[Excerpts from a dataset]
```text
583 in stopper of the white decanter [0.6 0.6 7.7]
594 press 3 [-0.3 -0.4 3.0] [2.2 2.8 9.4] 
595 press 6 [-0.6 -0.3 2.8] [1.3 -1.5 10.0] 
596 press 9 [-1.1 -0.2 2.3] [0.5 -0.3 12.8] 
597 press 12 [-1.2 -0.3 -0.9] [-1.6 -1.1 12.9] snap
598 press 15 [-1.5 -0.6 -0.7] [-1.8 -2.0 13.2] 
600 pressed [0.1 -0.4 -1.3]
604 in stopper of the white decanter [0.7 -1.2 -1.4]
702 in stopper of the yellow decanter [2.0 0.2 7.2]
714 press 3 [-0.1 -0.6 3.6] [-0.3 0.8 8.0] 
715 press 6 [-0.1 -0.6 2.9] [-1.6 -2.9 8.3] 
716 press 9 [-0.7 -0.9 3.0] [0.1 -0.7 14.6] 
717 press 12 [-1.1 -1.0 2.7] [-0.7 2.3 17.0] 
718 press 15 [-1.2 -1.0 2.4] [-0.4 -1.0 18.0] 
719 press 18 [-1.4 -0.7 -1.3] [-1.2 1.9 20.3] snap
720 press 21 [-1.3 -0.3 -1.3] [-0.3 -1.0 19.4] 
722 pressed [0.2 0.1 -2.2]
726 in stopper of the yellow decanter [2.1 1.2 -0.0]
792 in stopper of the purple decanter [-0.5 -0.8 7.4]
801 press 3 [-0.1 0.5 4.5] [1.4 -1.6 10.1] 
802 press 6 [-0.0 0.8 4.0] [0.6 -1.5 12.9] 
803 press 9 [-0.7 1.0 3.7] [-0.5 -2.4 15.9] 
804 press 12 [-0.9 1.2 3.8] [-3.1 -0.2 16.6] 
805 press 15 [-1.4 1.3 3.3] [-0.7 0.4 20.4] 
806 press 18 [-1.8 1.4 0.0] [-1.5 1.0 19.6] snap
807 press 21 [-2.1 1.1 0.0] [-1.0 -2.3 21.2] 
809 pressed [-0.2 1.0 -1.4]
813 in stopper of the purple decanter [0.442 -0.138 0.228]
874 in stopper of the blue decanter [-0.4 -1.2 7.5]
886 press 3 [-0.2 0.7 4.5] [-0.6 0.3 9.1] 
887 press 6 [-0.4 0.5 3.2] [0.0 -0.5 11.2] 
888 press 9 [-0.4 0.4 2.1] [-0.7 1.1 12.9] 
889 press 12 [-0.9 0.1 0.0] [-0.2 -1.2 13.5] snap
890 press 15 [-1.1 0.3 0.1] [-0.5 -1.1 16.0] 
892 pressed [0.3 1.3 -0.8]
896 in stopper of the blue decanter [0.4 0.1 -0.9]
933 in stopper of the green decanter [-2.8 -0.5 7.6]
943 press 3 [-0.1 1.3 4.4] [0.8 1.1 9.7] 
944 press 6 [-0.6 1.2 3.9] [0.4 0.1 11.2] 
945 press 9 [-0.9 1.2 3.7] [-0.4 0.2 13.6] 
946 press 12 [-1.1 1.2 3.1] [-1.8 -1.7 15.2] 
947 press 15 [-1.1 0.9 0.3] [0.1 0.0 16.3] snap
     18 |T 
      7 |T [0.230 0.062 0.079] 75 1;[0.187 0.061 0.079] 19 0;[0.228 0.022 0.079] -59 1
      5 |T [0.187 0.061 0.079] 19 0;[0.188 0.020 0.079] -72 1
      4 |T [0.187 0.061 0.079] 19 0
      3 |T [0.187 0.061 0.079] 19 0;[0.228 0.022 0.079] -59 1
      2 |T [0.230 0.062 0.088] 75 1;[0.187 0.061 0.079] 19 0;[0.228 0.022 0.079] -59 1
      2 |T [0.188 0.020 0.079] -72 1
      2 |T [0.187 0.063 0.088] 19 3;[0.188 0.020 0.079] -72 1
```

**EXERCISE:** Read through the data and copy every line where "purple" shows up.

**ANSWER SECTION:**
792 in stopper of the purple decanter [-0.5 -0.8 7.4]
813 in stopper of the purple decanter [0.442 -0.138 0.228]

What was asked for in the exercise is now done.